In the year that has passed since, the flower, a tubular pink deepening into a bluer hue at the petal tips, has often been on my mind. More accurately, the idea of the flower has occupied my thoughts. That we each have but a handful of chances to see it in our lifetimes is astonishing (and frightening) to me, and I am driven by a desire to know I have seen the flowers as much as a desire to actually sit among them for a minute. It’s an unexpected piece of luck that our trip coincides with the blooming – following their flowering season, the plants perish, leaving behind seeds for the next cycle.
Has the world ever felt as abundant or scarce as it does in the present day?
Maria Popova, a philosopher, observes that “We spend our lives trying to discern where we end and the rest of the world begins.” Little bridges the distance I feel between myself and the world like being in a dhak forest, a flooded rice field, or a tidepool rich with sea urchins. It’s always a relief to be subsumed into the whole again, to know each of us can belong to the world, outside of poems (where we are allowed sentimentality when couched in skill) and fairy tales (where we are offered dreams).

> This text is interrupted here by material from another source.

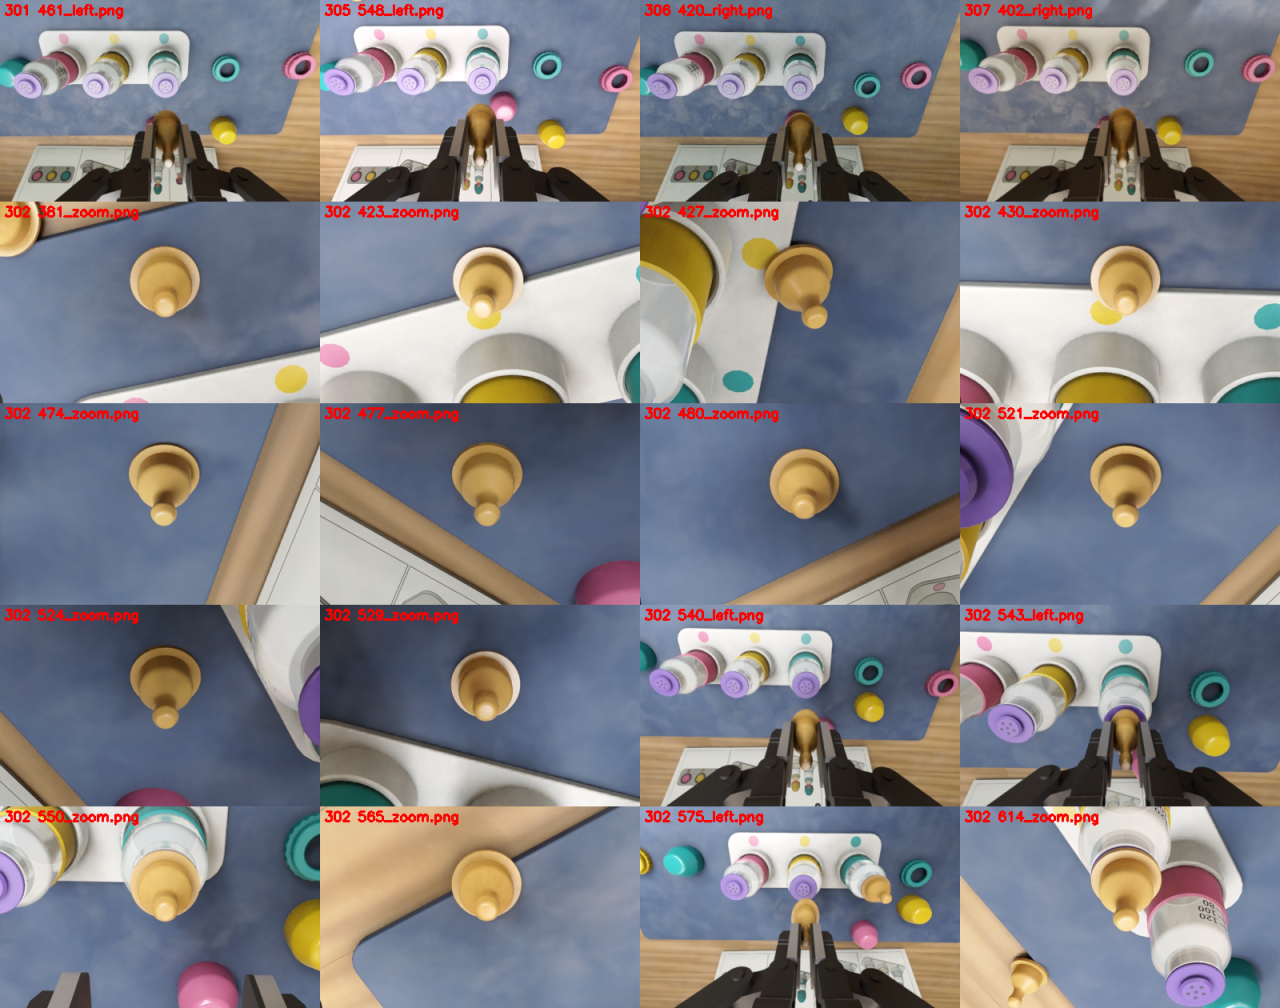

I come from a similar climate to the one I find in the Coorg monsoon. The flora is, for the most part, known to me. The rain, heavy, mercurial, and insistent, is the soundtrack memories of my childhood are set to. I am no stranger to unusual, seasonal blooms – the gloriosa superba and the dragon stalk yam are common monsoon phenomena in my home state, Goa. And I have long loved the sweet taste of rain-spurred mushrooms. In the span of a few days, Coorg’s ecosystem feels familiar to me. Robin Wall Kimmerer, a botanist, explains that such accelerated processing can be due to “…early experience [attuning] the brain to certain stimuli, so that they are processed with greater speed and certainty, so that they can be used again and again, so that we remember.” When I shut my eyes, the Coorg I remember is an expanse of green whose hues have been heightened by the rain. When I shut my eyes, Goa is the same – a verdant canvas stretching out to the horizon. I have probably conflated the two more than is fair, but the satisfying tension between the known and the unexplored that I find in those two weeks in Coorg comes from a deep sense of recognition – one rain-weathered being greeting another.